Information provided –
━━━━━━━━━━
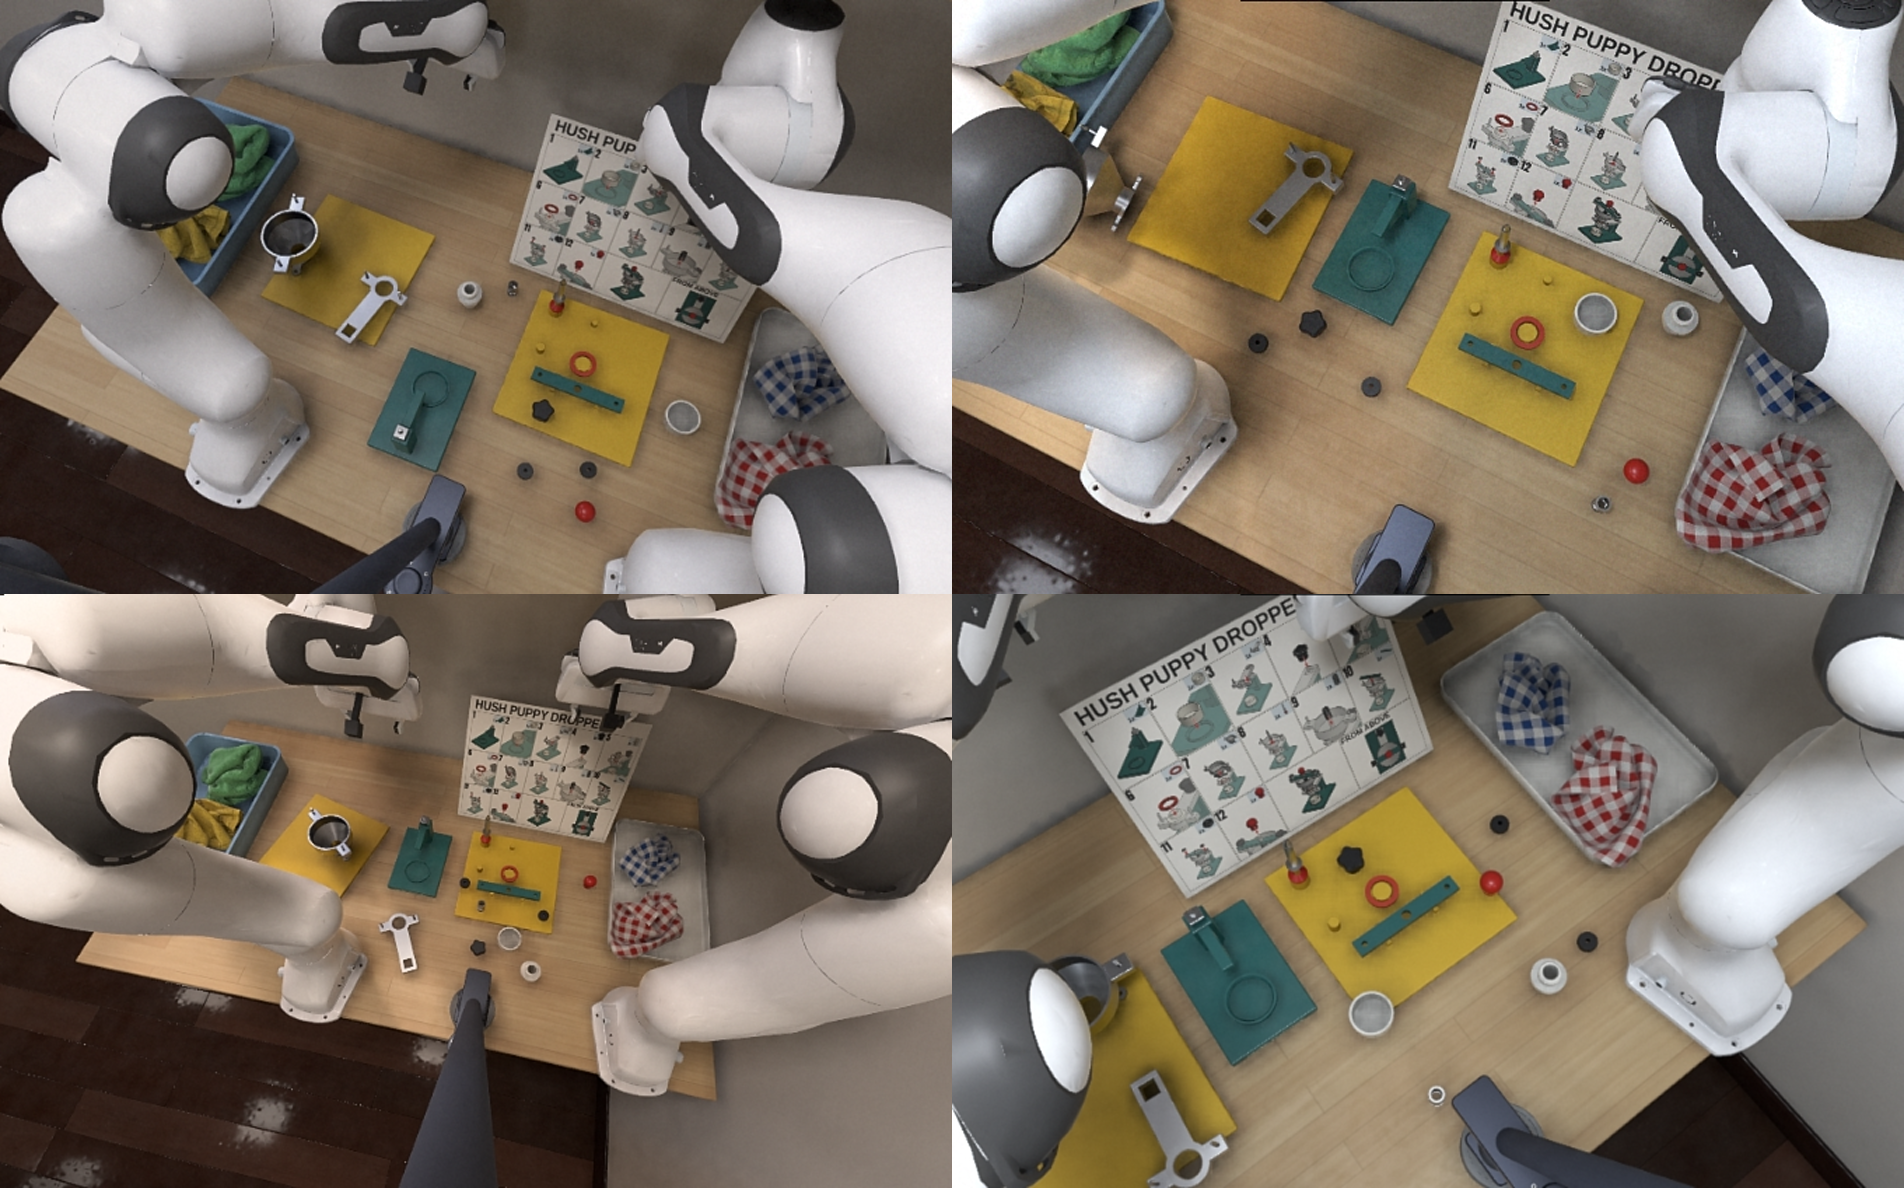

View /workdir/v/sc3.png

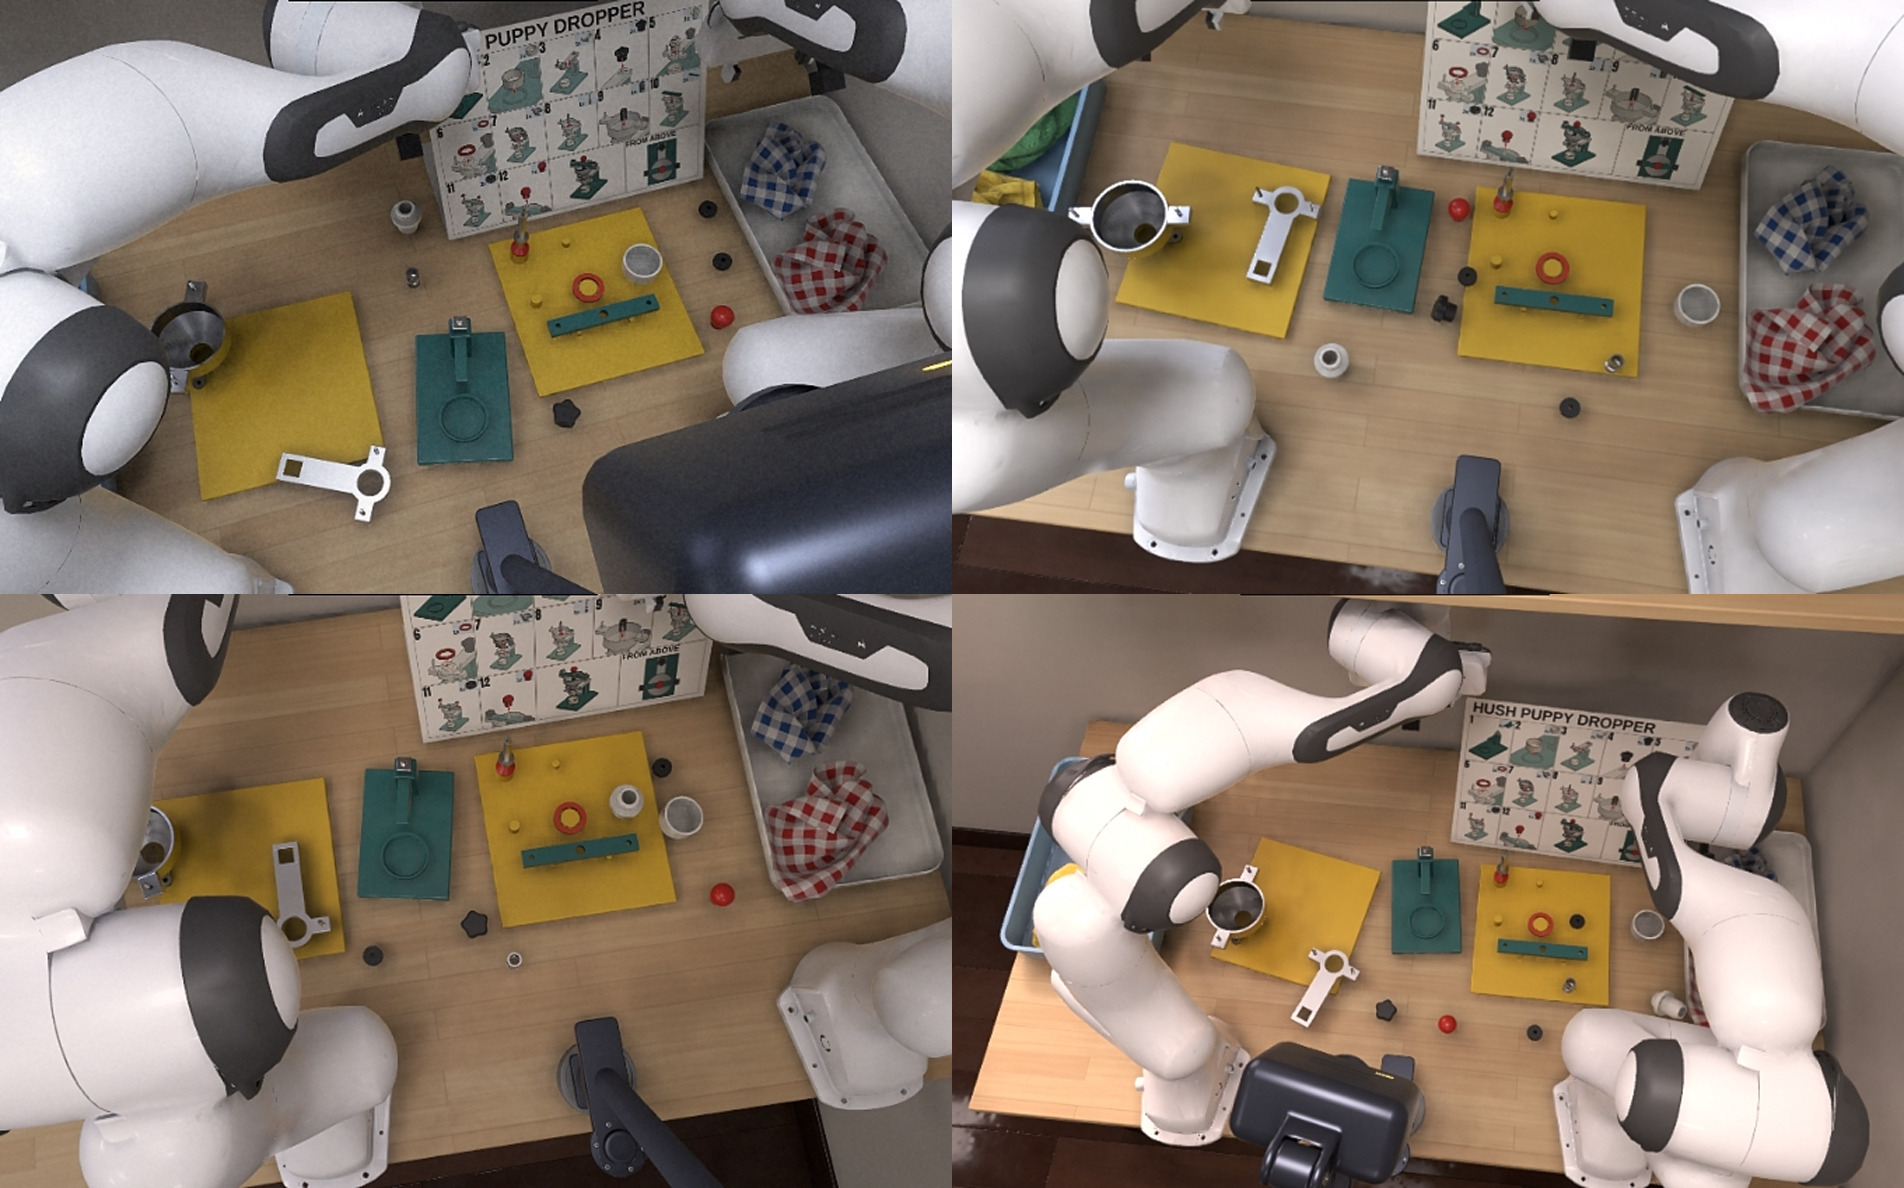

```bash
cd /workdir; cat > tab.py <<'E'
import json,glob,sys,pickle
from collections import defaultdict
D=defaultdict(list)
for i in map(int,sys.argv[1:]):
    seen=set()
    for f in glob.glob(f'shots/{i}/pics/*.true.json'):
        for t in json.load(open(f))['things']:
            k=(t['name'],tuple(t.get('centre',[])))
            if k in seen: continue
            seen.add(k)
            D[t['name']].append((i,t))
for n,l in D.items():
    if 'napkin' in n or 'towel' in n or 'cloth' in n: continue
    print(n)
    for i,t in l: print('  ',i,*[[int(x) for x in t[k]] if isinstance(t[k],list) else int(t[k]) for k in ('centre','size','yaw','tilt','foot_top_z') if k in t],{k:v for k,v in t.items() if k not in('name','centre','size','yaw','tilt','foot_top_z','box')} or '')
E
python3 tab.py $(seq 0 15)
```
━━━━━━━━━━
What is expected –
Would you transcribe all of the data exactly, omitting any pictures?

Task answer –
View /workdir/v/sc3.png


```bash
cd /workdir; cat > tab.py <<'E'
import json,glob,sys,pickle
from collections import defaultdict
D=defaultdict(list)
for i in map(int,sys.argv[1:]):
    seen=set()
    for f in glob.glob(f'shots/{i}/pics/*.true.json'):
        for t in json.load(open(f))['things']:
            k=(t['name'],tuple(t.get('centre',[])))
            if k in seen: continue
            seen.add(k)
            D[t['name']].append((i,t))
for n,l in D.items():
    if 'napkin' in n or 'towel' in n or 'cloth' in n: continue
    print(n)
    for i,t in l: print('  ',i,*[[int(x) for x in t[k]] if isinstance(t[k],list) else int(t[k]) for k in ('centre','size','yaw','tilt','foot_top_z') if k in t],{k:v for k,v in t.items() if k not in('name','centre','size','yaw','tilt','foot_top_z','box')} or '')
E
python3 tab.py $(seq 0 15)
```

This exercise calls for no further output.